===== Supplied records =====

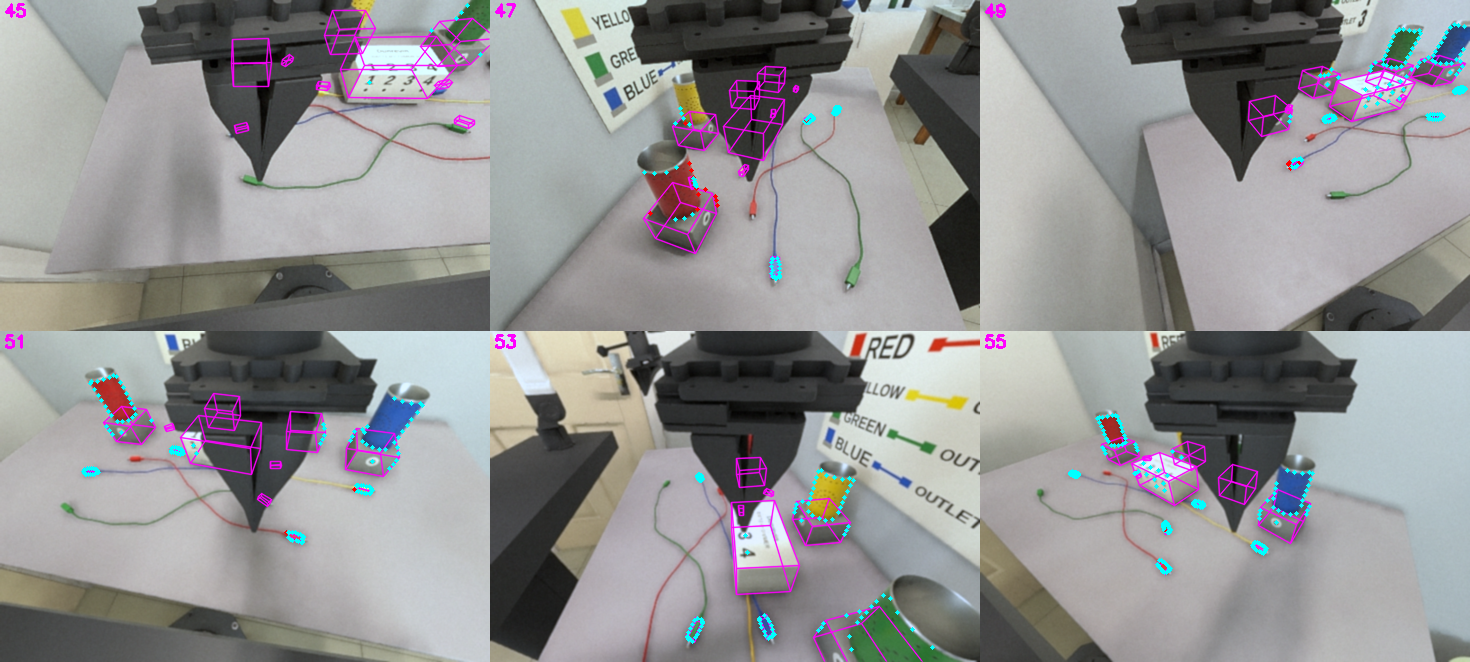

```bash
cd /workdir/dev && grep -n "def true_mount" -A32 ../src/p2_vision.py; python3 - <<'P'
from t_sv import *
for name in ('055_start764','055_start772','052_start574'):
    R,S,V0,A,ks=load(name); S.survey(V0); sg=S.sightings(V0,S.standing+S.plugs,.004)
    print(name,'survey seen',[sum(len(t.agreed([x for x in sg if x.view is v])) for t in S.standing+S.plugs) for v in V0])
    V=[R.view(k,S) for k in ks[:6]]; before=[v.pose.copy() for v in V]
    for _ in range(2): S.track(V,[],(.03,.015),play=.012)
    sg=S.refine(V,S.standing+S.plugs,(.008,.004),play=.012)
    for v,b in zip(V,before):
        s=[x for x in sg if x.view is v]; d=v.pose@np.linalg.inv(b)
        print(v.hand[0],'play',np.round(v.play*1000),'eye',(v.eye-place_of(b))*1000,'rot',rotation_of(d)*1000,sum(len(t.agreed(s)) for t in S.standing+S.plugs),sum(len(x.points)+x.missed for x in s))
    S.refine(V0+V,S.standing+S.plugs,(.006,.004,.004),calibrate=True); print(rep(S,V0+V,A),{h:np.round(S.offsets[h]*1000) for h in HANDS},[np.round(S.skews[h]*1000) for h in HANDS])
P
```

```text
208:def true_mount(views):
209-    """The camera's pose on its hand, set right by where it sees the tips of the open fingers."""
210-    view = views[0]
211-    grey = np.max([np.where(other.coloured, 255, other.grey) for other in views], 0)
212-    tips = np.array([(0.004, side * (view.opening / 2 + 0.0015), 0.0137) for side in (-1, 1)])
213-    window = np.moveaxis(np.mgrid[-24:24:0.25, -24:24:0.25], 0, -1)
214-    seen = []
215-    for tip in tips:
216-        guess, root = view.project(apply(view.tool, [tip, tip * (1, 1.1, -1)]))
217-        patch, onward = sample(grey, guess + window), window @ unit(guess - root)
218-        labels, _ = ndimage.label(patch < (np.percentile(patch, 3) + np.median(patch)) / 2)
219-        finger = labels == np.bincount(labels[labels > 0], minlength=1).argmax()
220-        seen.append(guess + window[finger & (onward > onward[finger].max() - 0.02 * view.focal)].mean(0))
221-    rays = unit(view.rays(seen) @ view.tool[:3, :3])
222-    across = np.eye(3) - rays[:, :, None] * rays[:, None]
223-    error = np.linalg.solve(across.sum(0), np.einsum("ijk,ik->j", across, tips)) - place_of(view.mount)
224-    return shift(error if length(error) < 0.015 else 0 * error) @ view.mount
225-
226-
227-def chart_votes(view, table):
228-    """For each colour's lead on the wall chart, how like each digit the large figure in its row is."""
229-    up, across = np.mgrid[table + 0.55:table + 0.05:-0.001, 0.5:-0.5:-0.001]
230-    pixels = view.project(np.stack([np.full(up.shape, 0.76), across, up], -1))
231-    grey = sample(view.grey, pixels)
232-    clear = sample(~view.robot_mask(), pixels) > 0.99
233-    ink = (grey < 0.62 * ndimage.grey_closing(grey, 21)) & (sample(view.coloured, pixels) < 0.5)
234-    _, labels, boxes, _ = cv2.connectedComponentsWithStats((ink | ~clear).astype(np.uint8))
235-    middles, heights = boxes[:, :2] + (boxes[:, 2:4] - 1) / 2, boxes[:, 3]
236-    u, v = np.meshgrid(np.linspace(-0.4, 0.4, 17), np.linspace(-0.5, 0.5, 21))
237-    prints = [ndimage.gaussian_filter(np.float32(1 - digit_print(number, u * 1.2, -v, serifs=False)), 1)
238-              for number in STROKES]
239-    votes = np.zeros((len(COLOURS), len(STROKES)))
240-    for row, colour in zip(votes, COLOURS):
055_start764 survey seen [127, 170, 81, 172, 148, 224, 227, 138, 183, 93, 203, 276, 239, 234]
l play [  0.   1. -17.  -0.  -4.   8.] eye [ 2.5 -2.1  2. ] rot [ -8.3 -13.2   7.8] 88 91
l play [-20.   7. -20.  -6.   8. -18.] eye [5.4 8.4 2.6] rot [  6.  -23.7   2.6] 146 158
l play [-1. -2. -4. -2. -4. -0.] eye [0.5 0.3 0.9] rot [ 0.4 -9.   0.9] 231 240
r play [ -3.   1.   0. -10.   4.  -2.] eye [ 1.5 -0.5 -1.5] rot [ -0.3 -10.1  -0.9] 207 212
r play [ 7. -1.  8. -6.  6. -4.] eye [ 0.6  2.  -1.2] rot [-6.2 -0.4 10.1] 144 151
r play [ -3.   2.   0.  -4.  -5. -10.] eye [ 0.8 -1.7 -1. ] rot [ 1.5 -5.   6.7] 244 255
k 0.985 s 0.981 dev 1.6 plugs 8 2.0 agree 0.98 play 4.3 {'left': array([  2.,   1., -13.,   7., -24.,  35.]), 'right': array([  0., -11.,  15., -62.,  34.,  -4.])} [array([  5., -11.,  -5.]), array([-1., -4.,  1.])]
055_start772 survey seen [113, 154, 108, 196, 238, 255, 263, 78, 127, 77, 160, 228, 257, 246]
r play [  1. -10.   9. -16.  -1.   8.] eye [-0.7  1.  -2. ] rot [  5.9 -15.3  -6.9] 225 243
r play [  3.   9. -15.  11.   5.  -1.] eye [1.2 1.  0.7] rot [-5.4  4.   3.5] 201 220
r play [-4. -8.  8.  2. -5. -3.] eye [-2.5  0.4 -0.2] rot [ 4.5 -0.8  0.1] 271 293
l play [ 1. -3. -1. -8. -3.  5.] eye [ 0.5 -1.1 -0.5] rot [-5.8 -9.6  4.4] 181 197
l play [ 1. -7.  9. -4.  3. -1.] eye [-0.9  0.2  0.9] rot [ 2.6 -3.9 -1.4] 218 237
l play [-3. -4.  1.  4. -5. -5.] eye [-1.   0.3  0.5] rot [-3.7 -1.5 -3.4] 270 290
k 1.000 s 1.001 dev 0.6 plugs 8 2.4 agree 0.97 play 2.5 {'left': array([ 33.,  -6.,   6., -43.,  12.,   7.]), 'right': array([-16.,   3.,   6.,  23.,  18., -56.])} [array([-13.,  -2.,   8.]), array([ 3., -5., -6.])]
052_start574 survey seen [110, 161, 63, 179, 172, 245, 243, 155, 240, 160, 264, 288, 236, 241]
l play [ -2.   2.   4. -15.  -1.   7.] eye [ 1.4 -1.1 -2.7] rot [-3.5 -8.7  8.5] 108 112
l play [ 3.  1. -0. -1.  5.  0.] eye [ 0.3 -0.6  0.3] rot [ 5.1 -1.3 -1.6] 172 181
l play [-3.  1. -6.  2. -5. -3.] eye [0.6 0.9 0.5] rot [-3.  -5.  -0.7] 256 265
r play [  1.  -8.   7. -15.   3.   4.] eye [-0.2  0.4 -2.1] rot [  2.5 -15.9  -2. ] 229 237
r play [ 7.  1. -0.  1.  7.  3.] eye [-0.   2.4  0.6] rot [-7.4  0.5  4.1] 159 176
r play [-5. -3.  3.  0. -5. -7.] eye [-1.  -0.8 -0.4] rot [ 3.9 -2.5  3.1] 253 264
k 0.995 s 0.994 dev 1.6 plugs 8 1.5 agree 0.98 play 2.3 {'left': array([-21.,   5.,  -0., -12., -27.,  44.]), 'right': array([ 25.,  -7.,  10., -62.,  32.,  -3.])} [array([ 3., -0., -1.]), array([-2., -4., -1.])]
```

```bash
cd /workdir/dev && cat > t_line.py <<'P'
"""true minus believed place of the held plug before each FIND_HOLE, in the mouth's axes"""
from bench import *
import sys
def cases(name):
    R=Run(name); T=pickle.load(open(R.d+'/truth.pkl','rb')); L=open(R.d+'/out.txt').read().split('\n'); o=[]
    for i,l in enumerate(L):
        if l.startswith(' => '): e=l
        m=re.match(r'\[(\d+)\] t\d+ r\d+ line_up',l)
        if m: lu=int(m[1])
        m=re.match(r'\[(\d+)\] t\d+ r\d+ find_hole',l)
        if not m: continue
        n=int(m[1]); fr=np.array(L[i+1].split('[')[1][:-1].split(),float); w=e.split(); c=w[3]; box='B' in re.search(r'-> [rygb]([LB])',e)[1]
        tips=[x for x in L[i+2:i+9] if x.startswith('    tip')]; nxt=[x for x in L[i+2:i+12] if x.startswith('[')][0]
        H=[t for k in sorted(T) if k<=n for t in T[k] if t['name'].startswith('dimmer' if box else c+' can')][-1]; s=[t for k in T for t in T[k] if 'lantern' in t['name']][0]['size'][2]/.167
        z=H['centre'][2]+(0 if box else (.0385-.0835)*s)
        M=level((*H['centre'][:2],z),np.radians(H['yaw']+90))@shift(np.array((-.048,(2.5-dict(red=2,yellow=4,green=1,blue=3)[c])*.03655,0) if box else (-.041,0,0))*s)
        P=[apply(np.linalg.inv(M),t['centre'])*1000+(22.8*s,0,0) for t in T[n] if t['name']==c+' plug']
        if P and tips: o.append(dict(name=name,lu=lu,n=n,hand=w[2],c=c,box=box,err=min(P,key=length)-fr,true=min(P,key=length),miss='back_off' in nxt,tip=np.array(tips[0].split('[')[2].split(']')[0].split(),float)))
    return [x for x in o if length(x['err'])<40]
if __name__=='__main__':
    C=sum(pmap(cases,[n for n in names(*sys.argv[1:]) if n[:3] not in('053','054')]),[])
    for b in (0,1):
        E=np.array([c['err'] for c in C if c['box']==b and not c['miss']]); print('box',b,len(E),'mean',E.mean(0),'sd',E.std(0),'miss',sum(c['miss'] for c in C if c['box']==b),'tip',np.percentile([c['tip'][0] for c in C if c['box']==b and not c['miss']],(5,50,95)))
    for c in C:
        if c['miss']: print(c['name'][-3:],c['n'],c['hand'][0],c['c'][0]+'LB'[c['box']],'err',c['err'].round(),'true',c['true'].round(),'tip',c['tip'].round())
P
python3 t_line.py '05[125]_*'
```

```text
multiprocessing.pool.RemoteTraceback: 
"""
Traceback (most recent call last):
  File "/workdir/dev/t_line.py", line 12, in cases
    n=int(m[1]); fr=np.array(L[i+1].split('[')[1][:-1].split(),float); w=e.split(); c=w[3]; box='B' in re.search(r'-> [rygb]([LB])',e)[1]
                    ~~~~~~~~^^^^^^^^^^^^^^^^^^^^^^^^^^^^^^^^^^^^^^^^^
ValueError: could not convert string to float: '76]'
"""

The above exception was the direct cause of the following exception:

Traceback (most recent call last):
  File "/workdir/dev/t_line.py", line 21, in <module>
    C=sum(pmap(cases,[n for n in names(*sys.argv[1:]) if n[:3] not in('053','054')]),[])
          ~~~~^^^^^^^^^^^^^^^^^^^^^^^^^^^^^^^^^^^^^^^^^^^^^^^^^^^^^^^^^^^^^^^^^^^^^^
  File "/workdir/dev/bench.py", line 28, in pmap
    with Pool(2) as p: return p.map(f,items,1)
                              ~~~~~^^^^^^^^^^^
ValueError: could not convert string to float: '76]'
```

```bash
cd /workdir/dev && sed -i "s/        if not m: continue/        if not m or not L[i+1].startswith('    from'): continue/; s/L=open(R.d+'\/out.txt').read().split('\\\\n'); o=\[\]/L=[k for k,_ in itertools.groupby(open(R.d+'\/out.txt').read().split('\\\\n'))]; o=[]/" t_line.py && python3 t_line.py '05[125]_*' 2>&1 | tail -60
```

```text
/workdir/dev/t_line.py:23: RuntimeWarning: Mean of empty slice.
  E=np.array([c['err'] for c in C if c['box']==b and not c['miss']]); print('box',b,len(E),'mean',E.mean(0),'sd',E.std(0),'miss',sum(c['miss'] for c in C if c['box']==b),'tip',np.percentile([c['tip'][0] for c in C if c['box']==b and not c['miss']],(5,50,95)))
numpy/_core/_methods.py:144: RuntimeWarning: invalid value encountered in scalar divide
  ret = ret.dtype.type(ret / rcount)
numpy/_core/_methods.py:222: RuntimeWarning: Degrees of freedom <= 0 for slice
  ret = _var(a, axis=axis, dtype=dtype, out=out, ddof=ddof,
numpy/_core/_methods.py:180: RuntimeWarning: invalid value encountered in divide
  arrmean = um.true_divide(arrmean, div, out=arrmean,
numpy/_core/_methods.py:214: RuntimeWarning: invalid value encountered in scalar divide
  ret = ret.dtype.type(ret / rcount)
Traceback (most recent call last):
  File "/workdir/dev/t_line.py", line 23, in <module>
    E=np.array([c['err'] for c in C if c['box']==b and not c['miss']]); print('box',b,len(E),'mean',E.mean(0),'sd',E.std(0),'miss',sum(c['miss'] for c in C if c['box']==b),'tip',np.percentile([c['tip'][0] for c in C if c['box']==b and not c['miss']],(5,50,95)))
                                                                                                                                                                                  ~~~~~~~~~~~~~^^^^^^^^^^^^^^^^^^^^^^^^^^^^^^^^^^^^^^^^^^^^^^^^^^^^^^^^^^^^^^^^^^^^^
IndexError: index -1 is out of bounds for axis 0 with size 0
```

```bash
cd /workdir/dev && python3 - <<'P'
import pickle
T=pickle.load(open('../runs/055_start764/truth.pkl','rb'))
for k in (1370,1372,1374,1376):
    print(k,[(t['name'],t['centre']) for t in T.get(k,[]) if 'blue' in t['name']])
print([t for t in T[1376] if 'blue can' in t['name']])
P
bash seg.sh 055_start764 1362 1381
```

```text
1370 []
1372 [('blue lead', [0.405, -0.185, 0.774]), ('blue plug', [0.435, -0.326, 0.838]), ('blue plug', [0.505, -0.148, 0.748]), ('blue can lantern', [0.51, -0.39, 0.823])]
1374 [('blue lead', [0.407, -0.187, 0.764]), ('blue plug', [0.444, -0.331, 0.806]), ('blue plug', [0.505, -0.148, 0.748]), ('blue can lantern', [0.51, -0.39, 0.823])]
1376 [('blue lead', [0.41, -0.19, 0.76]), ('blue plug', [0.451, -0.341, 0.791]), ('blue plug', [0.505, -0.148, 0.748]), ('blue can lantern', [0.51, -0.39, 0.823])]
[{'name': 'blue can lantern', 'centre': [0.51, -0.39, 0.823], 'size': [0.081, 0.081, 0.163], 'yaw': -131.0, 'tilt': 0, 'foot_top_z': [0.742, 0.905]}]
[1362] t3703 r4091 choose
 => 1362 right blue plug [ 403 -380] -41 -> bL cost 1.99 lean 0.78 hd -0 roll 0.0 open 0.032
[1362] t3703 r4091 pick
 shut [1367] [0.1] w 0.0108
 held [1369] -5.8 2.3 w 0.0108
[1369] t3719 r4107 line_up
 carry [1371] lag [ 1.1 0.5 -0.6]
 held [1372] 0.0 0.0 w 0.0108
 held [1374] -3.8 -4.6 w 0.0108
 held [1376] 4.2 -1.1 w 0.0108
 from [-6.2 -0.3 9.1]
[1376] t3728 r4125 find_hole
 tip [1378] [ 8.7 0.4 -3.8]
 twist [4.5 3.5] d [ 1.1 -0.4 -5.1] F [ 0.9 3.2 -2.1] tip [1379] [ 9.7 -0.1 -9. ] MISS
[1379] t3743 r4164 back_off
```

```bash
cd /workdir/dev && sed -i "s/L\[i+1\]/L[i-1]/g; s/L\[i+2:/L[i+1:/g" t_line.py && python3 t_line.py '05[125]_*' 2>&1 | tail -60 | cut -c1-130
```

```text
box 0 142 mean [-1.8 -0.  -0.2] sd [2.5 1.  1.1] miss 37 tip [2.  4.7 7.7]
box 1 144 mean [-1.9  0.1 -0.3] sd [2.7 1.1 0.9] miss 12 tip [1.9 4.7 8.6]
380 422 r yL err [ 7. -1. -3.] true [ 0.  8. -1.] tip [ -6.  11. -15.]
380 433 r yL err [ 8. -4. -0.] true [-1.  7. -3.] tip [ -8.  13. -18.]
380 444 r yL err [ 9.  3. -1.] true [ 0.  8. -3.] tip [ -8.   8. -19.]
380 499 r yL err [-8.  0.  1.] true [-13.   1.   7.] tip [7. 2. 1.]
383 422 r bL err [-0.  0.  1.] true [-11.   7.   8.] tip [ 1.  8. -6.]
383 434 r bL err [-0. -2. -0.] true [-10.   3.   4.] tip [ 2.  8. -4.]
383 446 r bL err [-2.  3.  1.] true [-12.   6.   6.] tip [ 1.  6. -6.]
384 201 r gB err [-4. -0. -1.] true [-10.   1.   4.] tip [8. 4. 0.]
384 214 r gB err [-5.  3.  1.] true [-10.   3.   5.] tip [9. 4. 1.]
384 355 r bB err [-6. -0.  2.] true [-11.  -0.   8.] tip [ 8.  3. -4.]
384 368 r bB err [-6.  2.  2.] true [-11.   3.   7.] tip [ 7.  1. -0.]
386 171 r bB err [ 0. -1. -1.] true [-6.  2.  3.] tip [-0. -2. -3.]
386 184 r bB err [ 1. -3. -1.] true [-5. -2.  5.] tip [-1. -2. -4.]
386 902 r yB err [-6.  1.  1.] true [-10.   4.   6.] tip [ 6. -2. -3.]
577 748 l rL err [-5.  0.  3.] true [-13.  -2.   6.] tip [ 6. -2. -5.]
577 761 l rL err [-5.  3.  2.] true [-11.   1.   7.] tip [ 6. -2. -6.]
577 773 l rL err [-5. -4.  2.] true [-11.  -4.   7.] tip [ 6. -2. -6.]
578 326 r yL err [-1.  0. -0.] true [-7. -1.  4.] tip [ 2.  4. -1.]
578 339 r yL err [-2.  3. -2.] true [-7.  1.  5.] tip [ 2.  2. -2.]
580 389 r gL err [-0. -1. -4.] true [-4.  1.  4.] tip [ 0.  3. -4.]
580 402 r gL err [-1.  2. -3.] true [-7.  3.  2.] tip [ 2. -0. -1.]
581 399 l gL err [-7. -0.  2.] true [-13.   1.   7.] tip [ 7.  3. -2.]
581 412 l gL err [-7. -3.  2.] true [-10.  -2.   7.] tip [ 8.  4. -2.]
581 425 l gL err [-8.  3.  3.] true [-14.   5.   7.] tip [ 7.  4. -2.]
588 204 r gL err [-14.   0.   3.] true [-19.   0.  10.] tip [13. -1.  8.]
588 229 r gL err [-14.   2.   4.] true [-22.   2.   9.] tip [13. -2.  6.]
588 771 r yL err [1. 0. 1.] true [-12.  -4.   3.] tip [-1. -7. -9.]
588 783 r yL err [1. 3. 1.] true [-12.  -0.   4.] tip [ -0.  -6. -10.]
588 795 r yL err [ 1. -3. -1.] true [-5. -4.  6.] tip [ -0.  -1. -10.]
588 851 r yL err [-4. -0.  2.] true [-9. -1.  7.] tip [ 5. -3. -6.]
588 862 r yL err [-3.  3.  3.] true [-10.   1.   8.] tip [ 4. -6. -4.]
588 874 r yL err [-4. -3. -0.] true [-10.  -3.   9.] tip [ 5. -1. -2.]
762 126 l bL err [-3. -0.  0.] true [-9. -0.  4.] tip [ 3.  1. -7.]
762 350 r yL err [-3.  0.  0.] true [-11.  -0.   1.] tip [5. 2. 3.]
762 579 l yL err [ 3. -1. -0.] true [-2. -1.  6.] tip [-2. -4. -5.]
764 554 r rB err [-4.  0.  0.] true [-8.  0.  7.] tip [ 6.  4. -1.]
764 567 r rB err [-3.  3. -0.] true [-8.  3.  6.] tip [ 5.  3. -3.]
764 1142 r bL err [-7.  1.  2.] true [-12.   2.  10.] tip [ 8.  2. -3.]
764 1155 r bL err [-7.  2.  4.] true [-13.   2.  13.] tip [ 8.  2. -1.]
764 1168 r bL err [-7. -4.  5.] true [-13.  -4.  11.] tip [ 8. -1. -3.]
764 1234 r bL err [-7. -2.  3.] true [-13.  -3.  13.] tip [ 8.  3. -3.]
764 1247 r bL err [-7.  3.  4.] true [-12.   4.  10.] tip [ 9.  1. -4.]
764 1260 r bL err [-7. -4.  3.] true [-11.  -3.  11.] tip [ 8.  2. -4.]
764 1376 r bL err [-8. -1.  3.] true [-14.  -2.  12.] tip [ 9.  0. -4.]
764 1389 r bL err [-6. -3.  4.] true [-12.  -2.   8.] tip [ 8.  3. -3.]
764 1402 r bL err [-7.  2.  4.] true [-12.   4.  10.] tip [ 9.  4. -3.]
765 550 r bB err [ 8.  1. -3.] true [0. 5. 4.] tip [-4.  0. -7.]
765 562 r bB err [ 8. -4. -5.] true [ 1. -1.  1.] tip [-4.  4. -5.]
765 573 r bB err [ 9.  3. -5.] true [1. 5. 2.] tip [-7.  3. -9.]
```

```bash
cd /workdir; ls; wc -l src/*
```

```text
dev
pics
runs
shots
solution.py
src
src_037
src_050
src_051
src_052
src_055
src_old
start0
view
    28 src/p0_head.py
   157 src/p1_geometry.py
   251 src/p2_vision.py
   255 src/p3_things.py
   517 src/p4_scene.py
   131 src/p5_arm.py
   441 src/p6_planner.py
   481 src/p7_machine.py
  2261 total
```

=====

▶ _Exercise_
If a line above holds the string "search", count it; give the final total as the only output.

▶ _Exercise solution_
2